Depois do caça F-86, os projetistas americanos desenvolveram uma crescente fascinação pela sofisticação nos caças, pela incorporação do avanço nas tecnologias. Mas as aeronaves foram se tornando cada vez maiores, com preços cada vez mais elevados e redução nos números da frota.

Do P-51 ao F-15 Eagle, cada novo caça americano custou em média 2,4 vezes mais que seu antecessor, mas o F-15 em 15 anos de produção não atingiu 1/10 da produção de 15.000 Mustangs, fabricados em 1/3 do tempo.
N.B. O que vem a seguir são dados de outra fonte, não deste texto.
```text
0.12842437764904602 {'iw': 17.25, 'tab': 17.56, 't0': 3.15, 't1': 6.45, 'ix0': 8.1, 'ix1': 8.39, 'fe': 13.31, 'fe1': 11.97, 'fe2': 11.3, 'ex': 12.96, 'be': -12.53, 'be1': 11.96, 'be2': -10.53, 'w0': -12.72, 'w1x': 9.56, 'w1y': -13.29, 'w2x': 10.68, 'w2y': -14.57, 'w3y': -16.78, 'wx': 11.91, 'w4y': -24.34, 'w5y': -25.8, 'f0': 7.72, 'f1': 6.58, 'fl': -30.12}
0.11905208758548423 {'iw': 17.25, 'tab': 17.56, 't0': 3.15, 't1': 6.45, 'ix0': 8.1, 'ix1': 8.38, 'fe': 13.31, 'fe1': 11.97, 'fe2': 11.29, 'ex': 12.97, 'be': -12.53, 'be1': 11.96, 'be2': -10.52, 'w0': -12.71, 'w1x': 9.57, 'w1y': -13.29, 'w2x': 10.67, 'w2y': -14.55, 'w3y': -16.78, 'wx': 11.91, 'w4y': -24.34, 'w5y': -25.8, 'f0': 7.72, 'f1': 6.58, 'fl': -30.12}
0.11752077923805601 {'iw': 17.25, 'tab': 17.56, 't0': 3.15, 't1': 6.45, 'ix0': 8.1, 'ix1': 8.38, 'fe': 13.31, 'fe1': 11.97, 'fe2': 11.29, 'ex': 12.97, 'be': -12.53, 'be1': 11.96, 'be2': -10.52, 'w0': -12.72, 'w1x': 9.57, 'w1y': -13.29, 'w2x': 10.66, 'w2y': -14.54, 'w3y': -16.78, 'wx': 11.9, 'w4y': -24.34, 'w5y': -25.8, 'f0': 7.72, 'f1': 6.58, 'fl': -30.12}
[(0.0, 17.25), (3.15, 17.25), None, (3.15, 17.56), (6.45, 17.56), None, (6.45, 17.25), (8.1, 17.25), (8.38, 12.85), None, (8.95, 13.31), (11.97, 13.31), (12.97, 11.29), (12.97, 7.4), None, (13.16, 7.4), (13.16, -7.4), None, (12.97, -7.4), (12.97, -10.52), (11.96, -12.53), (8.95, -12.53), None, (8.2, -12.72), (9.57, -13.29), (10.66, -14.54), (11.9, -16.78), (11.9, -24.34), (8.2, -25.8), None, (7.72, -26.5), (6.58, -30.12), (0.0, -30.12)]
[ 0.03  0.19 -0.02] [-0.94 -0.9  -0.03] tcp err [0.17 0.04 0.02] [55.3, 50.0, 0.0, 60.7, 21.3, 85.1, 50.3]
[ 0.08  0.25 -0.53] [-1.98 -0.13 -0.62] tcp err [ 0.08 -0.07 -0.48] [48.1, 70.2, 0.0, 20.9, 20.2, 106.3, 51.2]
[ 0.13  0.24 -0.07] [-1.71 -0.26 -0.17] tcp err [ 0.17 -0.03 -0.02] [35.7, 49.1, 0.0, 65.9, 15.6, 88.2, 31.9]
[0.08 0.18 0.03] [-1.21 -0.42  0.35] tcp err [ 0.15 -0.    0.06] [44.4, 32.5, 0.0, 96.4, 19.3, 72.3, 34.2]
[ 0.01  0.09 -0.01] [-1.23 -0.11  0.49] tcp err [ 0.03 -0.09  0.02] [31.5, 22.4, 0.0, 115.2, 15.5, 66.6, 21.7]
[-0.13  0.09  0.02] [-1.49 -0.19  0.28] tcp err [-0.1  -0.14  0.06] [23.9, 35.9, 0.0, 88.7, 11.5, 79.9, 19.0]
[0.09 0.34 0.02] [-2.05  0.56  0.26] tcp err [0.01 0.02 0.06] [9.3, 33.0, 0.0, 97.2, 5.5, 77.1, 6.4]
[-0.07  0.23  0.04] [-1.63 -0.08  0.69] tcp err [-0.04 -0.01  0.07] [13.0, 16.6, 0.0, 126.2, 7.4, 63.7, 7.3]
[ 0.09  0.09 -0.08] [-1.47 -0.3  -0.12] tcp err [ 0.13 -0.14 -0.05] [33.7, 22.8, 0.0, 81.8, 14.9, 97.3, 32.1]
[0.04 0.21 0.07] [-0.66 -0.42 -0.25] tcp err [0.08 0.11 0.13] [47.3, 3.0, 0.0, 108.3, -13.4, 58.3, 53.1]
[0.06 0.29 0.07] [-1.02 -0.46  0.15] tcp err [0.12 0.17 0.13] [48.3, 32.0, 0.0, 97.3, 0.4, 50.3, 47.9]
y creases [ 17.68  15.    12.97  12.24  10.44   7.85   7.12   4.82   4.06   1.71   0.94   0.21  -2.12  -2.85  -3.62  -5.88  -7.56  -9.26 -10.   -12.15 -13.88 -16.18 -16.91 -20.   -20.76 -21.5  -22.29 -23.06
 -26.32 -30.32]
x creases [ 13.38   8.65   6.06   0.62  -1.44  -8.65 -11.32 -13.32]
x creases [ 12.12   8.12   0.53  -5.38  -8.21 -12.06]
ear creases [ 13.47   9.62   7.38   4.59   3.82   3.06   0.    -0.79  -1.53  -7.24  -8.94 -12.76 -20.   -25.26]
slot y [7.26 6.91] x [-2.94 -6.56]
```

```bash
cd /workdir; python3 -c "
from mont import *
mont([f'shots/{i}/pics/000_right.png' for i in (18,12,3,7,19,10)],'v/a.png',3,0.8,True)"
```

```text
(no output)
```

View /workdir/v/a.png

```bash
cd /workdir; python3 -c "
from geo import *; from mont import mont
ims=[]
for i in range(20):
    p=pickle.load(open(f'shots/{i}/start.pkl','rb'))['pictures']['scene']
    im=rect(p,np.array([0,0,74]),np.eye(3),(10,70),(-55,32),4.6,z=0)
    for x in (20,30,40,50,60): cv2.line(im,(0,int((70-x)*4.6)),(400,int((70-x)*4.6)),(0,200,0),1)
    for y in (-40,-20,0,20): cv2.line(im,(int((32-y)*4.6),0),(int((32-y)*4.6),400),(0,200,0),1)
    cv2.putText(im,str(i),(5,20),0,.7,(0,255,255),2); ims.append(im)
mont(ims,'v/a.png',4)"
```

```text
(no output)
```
O F-104 deveria ter se tornado o equivalente americano ao MiG-21, mas como o F-100 Sabre, acabou virando um caça-bombardeiro, ao invés de um caça “puro”, tarefa para a qual não obteve sucesso no Vietnã. A USAF acabou tendo que usar o caro e pesado F-4 Phantom II para enfrentar o ágil, leve e barato MiG-21.

F-104 Starfighter

O Phantom II tinha sido desenvolvido originalmente como interceptador para a Marinha dos EUA, jamais tinha sido imaginado como “dogfighter”. Sua aquisição pela USAF por imposição política era considerada anátema pela Força.

Sobre o Vietnã, os pilotos americanos não conseguiram repetir as “kill rates” favoráveis da Guerra da Coreia. Ao invés de 10:1 (mais recentemente revisada para baixo), a “kill rate” caiu para 3:1 e depois tornou-se favorável aos vietnamitas.

Parte do problema era o dogma de que os dias do “dogfight” tinham acabado e que os mísseis resolveriam todos os problemas.

Em 1965, a USAF começou a formular o conceito do seu Fighter Experimental (FX), que deu origem ao F-15 e o Advanced Day Fighter (ADF), que resultou no F-16.

O FX acabou ficando mais pesado para enfrentar o surgimento do MiG-25 Foxbat, capaz de atingir Mach 3. Para John Boyd, que teve  forte influência no F-15, o caça acabou ficando mais pesado e não saiu como ele imaginava inicialmente.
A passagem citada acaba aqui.